The 1843 Side-Lever Hall Carbine by Simeon North

The final production version of the Hall was Simeon North’s Model 1843 Carbine, of which 10,500 were made between 1844 and 1853. It used North’s percussion update to the design, and a cleverly simple calming lug connected to a lever on the right side of the action to open the breech. These were smoothbore .54 caliber guns, issued to the Dragoons and used in the Mexican-American War.


  1. Is this Hall musket sitting in a replacement stock? The wood looks so untouched by time. The inspection stamp cartouche is still very visible, the corners are still sharp.

  2. The Hall system fired an oversized round ball squeezing it down an undersized barrel. This caused deformation of the projectile. It wasn’t designed to fire an elongated ball. I don’t know that spinning a deformed lead ball with rifling would’ve improved the accuracy of the weapon. Maybe, someone could test that.

    • The ball was a nominal .567 inch, but back then ammunition tolerances were loose enough that anything between .55in and .58in was considered acceptable. So reboring the Halls from .54 smoothbore to .58 rifled really just brought them up to the spec of the ball.

      Note that they could be used with the 385 grain .58 Minie’ used in the 1855 .58 Pistol-Carbine and 1855 Dragoon Carbine; two arms that were considerably less “user-friendly” than the modified Hall.

      During the Civil War, the Spencer (rifle and carbine) was listed as a .56, but the inspectors using a cone bore gauge would accept anything from .53 to .59. Note that the .56-56 wartime Spencer fired a lighter bullet than the standard .58 rifle-musket, but at higher velocity. Christopher Spencer’s intent was that his rifle should have the same effective range and killing power as the .58 rifle-musket, and he pretty much achieved exactly that. (NB: Both the .50-56 and .46-56 Spencer cartridges were postwar developments; the .56-56 was the one actually used in the war.)

      The Hall rebored and rifled to .58 would probably have about the ballistics of the Model 1855 Dragoon carbine, meaning somewhat less powerful overall than the .58 rifle-musket. According to Edwards (Civil War Guns, chapter 2)the major factor that concerned the Army was keeping recoil within manageable bounds. It did no good to have a powerful weapon if the soldier could not use it effectively, because it battered him senseless every time he pulled the trigger.

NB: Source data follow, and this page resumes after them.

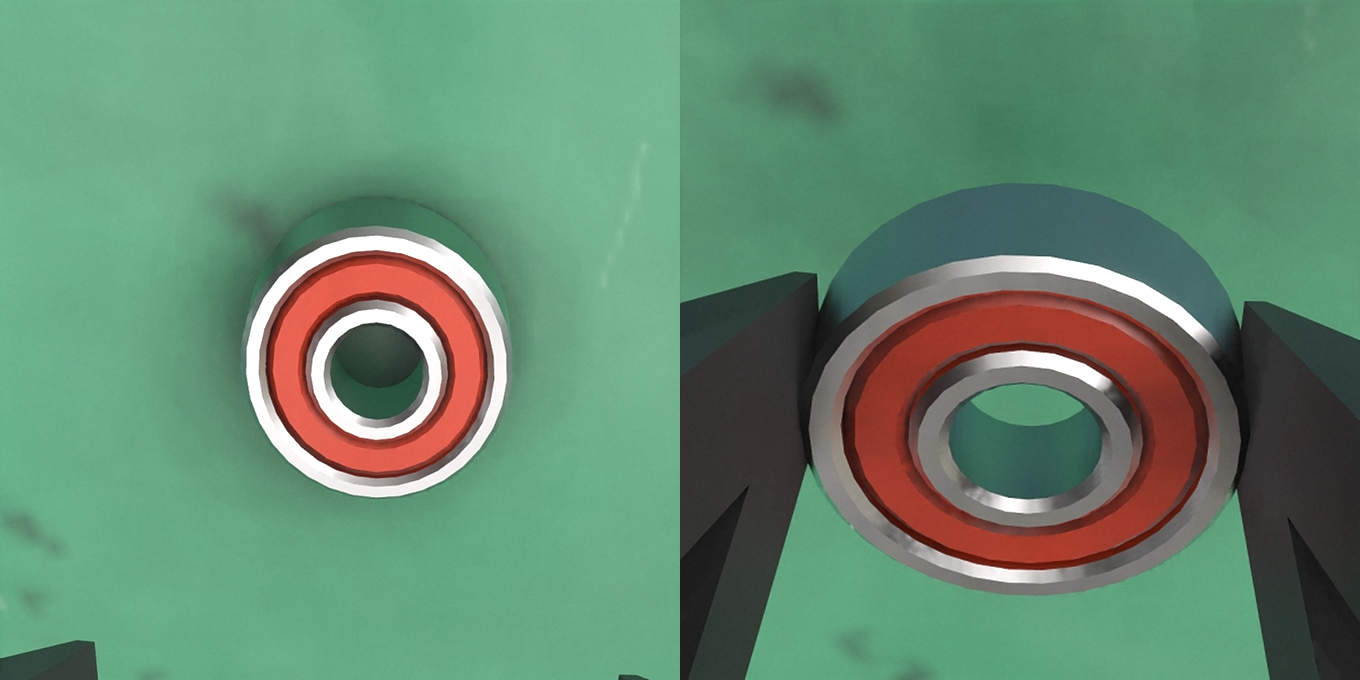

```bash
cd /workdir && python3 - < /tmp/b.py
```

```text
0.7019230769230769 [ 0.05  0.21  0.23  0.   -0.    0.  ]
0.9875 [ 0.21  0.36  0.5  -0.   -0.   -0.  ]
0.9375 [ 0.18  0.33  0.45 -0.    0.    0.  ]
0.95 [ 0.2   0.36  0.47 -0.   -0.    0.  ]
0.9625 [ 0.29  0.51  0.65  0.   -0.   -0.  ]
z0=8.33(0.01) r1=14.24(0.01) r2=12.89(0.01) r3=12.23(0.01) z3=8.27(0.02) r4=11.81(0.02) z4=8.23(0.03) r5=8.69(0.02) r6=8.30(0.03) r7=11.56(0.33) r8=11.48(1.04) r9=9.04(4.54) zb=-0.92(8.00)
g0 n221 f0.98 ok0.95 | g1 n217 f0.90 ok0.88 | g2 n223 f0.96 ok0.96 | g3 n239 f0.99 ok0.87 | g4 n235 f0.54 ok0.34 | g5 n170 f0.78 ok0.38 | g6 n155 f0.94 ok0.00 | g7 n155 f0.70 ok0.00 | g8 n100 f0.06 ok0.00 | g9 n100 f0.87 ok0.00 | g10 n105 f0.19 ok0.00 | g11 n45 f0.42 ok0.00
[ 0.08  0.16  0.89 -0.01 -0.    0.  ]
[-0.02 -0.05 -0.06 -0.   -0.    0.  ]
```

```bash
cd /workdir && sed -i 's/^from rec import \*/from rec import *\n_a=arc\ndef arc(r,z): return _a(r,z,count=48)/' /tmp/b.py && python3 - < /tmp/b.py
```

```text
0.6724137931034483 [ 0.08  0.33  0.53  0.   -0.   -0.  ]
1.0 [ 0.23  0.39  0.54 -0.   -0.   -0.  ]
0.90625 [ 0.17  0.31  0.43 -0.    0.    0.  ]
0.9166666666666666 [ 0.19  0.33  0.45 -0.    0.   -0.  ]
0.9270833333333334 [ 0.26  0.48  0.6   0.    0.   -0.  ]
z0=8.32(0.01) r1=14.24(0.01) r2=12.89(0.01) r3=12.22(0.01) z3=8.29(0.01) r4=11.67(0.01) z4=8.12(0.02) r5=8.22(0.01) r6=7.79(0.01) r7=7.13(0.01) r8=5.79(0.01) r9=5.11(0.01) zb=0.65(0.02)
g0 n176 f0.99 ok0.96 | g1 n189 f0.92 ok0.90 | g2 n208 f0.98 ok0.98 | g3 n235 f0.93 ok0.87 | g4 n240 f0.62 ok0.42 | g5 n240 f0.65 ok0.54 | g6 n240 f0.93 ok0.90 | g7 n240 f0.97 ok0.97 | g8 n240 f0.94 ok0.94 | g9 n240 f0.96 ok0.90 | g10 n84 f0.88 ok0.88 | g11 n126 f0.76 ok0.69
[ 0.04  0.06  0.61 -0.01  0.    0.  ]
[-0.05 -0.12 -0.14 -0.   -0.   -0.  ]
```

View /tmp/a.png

      .58 Halls, modified by William Eastman’s Co. (forerunner of Eastman-Kodak!) were bought and used by Gen. John C. Fremont’s Army of the West. They were considered perfectly sound, serviceable, and accurate arms, and the dragoons who used them had no complaints.



    • The Hall carbine rifle caliber barrel bore diameter was .52 with an allowence of .008. The receiver bore diameter was .56. The round ball diameter was .525.